The Executive Secretary, Universal Basic Education Commission (UBEC), Dr Hamid Bobboyi, has appealed to stakeholders to join hands with Federal Government in strengthening the quality of teaching and learning at the basic level of education in order to ensure that graduates are globally competitive.
Bobboyi made the appeal in a statement by the commission’s Head of Public Relations and Protocol, Mr David Apeh and made available to newsmen in Abuja on Sunday.
Bobboyi said even though the year 2020 was very challenging as a result of COVID-19 pandemic that led to lockdown of the country including closure of schools for the most part, the commission worked hard in many areas including support for provision of e-learning and other response to the pandemic.
He said the commission in realisation of the importance of teacher in the provision of quality education, designated 10 per cent of the entire amount that was received from the Consolidated Revenue Fund for Teacher Professional Development through the States Universal Basic Education Boards.

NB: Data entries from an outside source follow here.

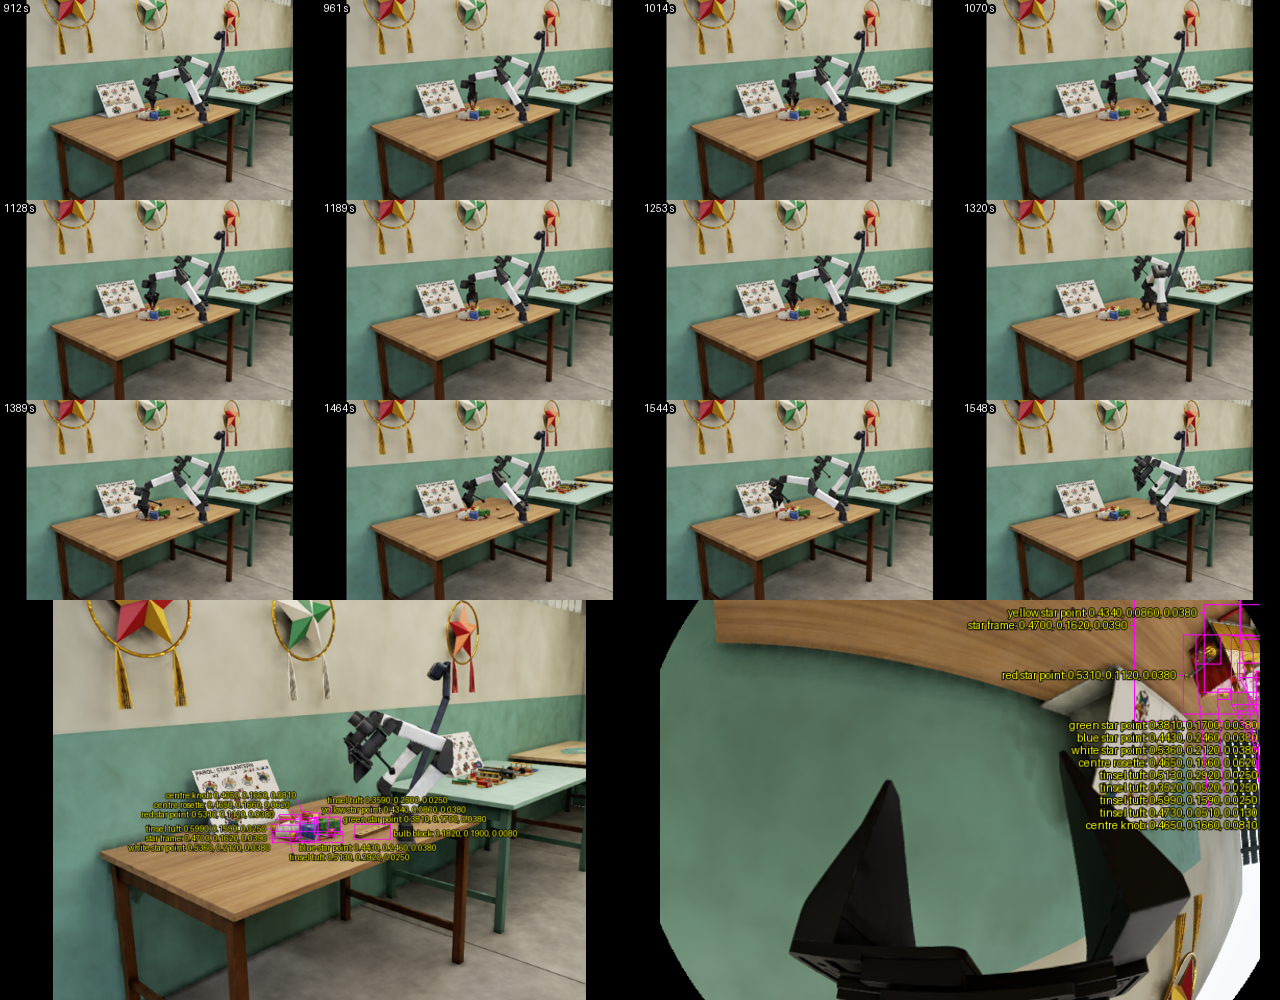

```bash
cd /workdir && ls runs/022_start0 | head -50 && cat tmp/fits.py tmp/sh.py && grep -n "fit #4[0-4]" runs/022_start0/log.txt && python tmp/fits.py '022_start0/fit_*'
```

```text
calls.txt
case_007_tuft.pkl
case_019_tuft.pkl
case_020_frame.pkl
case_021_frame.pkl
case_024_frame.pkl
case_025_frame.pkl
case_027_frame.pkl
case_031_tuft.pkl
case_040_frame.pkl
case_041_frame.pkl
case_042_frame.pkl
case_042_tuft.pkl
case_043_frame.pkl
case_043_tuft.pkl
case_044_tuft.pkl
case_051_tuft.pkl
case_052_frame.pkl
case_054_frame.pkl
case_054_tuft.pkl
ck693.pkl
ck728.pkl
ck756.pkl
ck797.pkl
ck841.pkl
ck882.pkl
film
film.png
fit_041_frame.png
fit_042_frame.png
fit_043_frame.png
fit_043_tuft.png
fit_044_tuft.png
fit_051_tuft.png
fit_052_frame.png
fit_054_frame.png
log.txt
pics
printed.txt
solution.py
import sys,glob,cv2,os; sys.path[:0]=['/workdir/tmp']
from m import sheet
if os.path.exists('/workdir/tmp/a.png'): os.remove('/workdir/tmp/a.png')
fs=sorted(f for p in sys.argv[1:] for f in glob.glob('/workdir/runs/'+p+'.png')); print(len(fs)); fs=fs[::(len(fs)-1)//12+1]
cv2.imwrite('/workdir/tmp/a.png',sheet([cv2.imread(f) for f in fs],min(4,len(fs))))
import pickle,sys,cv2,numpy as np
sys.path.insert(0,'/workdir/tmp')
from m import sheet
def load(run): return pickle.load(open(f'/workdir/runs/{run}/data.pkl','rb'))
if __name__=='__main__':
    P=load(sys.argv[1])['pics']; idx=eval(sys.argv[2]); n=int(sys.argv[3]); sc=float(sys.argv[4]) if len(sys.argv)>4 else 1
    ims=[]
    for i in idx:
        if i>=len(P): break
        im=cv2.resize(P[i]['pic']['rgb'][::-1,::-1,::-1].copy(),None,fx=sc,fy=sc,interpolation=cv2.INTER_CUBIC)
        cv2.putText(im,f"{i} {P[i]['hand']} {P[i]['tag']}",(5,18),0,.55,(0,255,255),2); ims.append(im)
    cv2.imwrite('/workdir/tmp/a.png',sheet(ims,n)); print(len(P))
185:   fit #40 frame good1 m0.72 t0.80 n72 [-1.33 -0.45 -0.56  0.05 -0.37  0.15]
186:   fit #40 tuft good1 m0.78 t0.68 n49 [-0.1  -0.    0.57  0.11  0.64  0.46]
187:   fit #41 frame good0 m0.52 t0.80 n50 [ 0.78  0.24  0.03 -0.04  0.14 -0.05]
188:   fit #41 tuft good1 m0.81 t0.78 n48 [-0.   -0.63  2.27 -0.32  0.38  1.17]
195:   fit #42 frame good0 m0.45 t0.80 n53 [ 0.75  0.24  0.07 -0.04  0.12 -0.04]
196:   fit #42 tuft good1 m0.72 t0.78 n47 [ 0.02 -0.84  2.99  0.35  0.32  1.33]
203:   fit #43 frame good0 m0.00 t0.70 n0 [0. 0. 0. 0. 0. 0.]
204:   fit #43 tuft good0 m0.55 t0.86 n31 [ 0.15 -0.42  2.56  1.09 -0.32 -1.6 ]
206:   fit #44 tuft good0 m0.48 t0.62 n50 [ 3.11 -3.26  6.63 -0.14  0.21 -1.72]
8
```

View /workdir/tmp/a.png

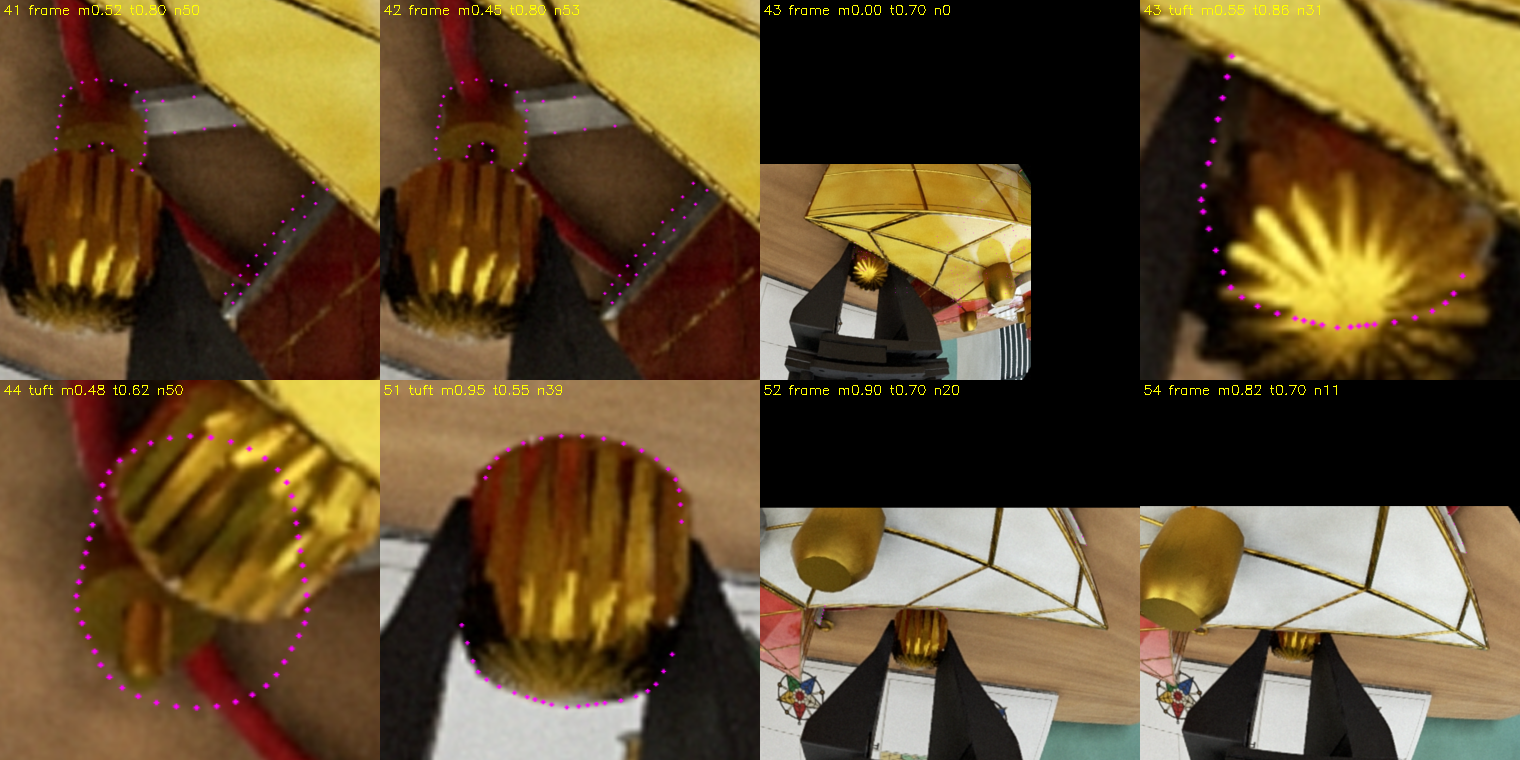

“We remain the biggest teacher development agency in the country; not even the National Teachers’ Institute or any other agency.
” UBEC’s 10 per cent of the entire amount that is received from the Consolidated Revenue Fund is designated for Teacher Professional Development through the States Universal Basic Education Boards.
” That is something that is very important for us to realise that we pump in a minimum of N10 billion every year for Teacher Professional Development in this country,” he said.
He noted that it was essential for the teachers to be trained professionally, hence the need added to give priority to quality of teaching.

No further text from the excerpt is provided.